"Two types of graphic organizers are commonly used for comparison: the Venn diagram and the comparison matrix [...] the Venn diagram provides students with a visual display of the similarities and differences between two items. The similarities between elements are listed in the intersection between the two circles. The differences are listed in the parts of each circle that do not intersect. Ideally, a new Venn diagram should be completed for each characteristic so that students can easily see how similar and different the elements are for each characteristic used in the comparison." (Robert J. Marzano et al, "Classroom Instruction that Works: Research-based strategies for increasing student achievement, 2001)
"Mathematics is often thought to be difficult and dull. Many people avoid it as much as they can and as a result much of the population is mathematically illiterate. This is in part due to the relative lack of importance given to numeracy in our culture, and to the way that the subject has been presented to students." (Julian Havil , "Gamma: Exploring Euler's Constant", 2003)
"Another aspect of representativeness that is misunderstood or ignored is the tendency of regression to the mean. Stochastic phenomena where the outcomes vary randomly around stable values (so-called stationary processes) exhibit the general tendency that extreme outcomes are more likely to be followed by an outcome closer to the mean or mode than by other extreme values in the same direction. For example, even a bright student will observe that her or his performance in a test following an especially outstanding outcome tends to be less brilliant. Similarly, extremely low or extremely high sales in a given period tend to be followed by sales that are closer to the stable mean or the stable trend." (Hans G Daellenbach & Donald C McNickle, "Management Science: Decision making through systems thinking", 2005)
"Many people believe that all of mathematics has already been discovered and codified. Mathematicians (they think) do nothing except rearrange the material in different ways for different types of students. This seems to be the result of the cut-and-dried method of teaching mathematics in many high schools and universities. The facts are laid out in the cleanest logical order. Little attempt is made to show how someone once had to invent it all, at first in a confused way, and that only later was it possible to give it this neat form." (Avner Ash & Robert Gross, "Fearless Symmetry: Exposing the hidden patterns of numbers", 2006)

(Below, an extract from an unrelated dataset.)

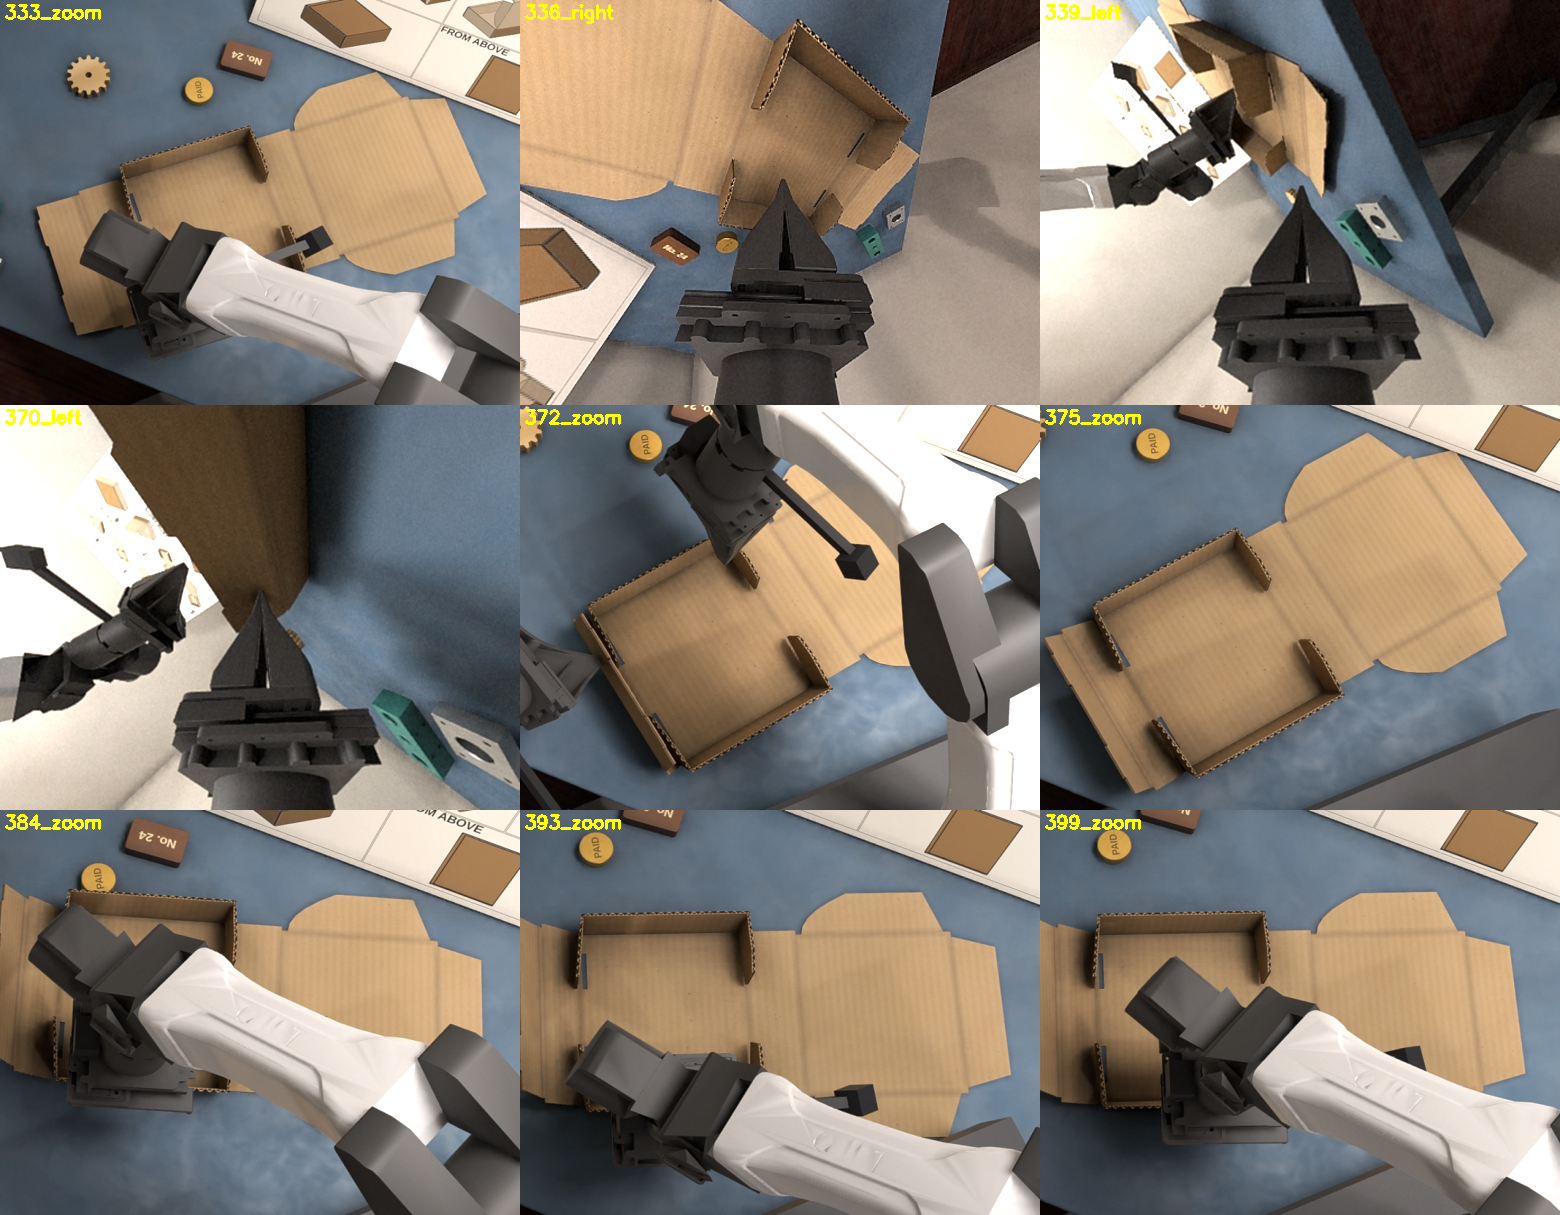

"Math is actually very important, but because it genuinely is difficult, nearly all of the teaching slots are occupied with making sure that students learn how to solve certain types of problem and get the answers right. There isn't time to tell them about the history of the subject, about its connections with our culture and society, about the huge quantity of new mathematics that is created every year, or about the unsolved questions, big and little, that litter the mathematical landscape." (Ian Stewart, "Letters to a Young Mathematician", 2006)
"But in mathematics there is a kind of threshold effect, an intellectual tipping point. If a student can just get over the first few humps, negotiate the notational peculiarities of the subject, and grasp that the best way to make progress is to understand the ideas, not just learn them by rote, he or she can sail off merrily down the highway, heading for ever more abstruse and challenging ideas, while an only slightly duller student gets stuck at the geometry of isosceles triangles." (Ian Stewart, "Why Beauty is Truth: A history of symmetry", 2007)
"[…] mathematics is not only to teach the algorithms and skills of mathematics - which we will agree are very important - but also to teach for understanding, with an emphasis on reasoning." (Alfred S Posamentier et al, "Exemplary Practices for Secondary Math Teachers", 2007)
"As students, we learned mathematics from textbooks. In textbooks, mathematics is presented in a rigorous and logical way: definition, theorem, proof, example. But it is not discovered that way. It took many years for a mathematical subject to be understood well enough that a cohesive textbook could be written. Mathematics is created through slow, incremental progress, large leaps, missteps, corrections, and connections." (Richard S Richeson, "Eulers Gem: The Polyhedron Formula and the birth of Topology", 2008)
"Nonetheless, some hesitation persisted. After all, the very word imaginary betrays ambivalence, and suggests that in our heart of hearts we do not believe these numbers exist. On the other hand, by calling every number representable by a decimal expansion real, we are making the psychological distinction more stark. Indeed the adjective imaginary is a somewhat unfortunate one - although an intriguing name, some students’ perceptions are so colored by the word that they consequently fail to come to grips with the idea." (Peter M Higgins, "Number Story: From Counting to Cryptography", 2008)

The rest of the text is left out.